Sunday, February 13, 2011

Tao te Ching: 58

When the government is non-discriminative and dull,
The people are contented and generous.
When the government is searching and discriminative,
The people are disappointed and contentious.
Calamity is that which upon happiness depends;
Happiness is that in which calamity is latent.
Who knows when the limit will be reached?
There is no correctness? (used to govern the world)
Then the correct becomes the perverse
And the good will again become evil.
The people have been deluded for a long time.
Therefore the sage is as pointed as a square but does not pierce.
He is as acute as a knife but does not cut.
He is as straight as an unbent line but does not extend.
He is as bright as light but does not dazzle.

Which would make you feel better? Let's say that your office has a troubled person in it. Someone who is disruptive, abrasive, and doesn't do their work. It's starting to become a problem. Now, your managers have to act. They need to change this person's behavior. They try and they fail, so they find a way to get rid of him.

So far, so good.
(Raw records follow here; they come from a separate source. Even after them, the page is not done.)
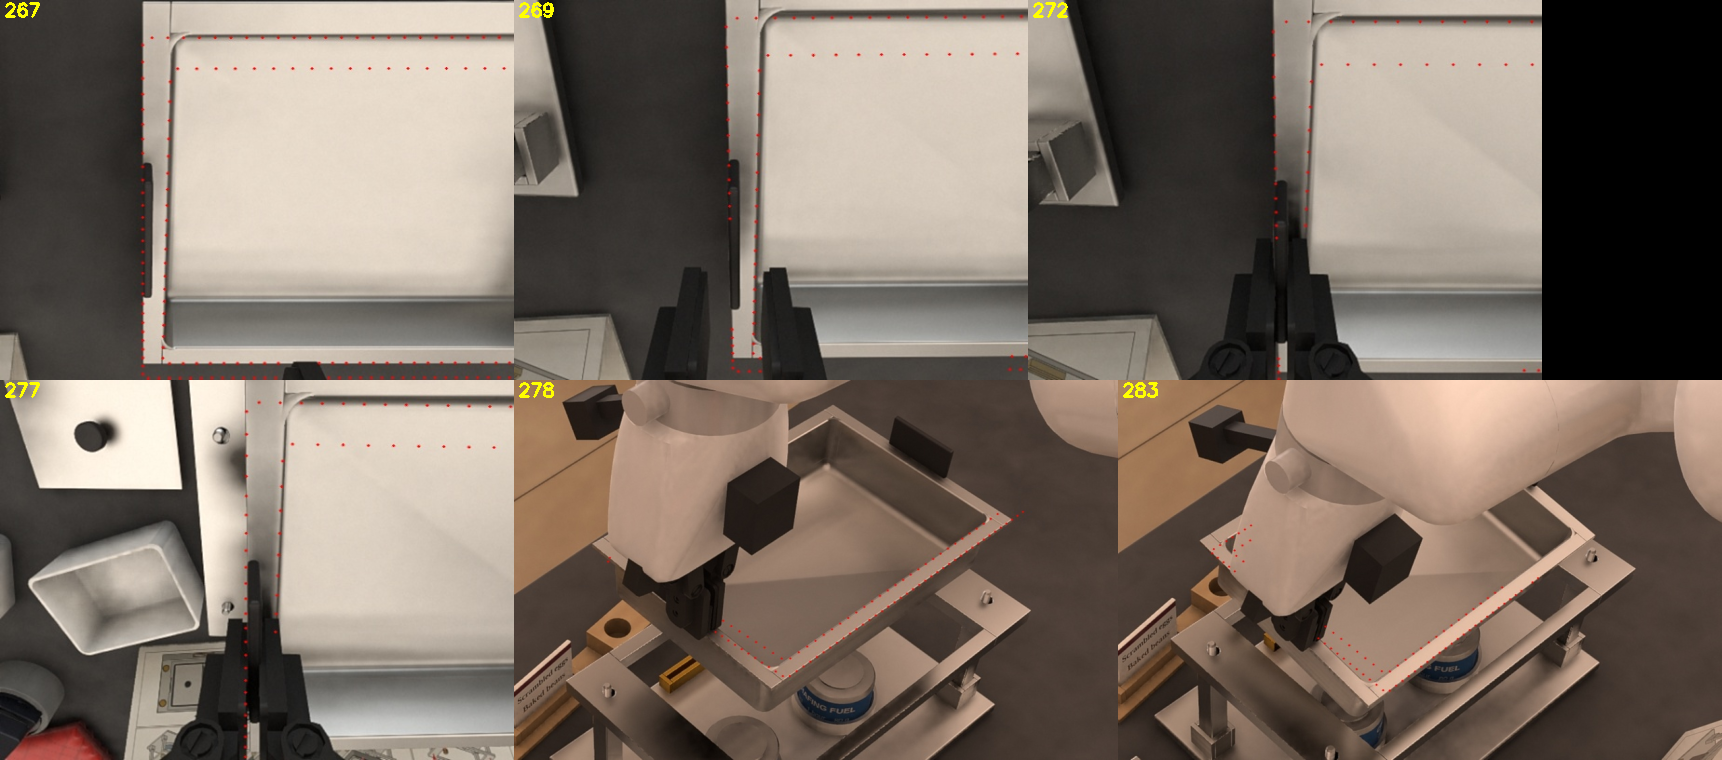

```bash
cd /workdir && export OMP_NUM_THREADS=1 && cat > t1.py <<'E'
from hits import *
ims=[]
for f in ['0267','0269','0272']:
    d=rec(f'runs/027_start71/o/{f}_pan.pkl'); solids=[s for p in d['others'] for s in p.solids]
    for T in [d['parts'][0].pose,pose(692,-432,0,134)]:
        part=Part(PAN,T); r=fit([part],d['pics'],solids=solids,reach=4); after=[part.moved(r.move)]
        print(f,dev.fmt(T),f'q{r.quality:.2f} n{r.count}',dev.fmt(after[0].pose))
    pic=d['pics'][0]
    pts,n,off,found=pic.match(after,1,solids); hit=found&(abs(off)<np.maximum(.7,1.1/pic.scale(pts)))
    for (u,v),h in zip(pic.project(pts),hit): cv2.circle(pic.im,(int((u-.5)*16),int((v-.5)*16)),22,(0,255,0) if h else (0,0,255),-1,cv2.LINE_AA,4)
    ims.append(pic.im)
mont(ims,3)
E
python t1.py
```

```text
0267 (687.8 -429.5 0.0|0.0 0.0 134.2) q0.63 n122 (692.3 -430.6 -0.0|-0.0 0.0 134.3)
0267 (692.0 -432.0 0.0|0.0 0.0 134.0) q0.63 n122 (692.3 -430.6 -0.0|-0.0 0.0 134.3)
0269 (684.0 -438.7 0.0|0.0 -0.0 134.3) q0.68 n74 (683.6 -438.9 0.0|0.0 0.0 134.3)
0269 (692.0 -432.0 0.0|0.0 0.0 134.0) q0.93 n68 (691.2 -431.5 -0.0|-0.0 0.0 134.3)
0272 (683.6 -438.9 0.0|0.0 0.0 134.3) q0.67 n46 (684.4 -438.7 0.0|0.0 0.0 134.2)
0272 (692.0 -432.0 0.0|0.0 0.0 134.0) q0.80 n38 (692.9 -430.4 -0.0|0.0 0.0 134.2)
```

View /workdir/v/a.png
Now, if they keep operating in this high security, questioning and doubting fashion afterward, do you feel better? It was necessary to solve the problem of the troublemaker. But now that everyone else is fine, the behavior seems scary and invasive and that doesn't help anyone.

That's sort of what Lao Tzu is saying with the beginning, though honestly, the true Taoistic way to handle it would be to continue to do nothing and manage that person as best you can until it's time to renew their contract. Then exercise wu-wei by simply not doing that

Also, reversion makes an appearance here once again. I like the question about correctness. Having an ideology with a fixed good and bad simply means that those who disagree with your ideology have an easy list of things that they can, in turn, label bad. Look at the Democrats and the Republicans in US politics. Perfect example.

Don't rule with ideology. Rule with hsüan-te.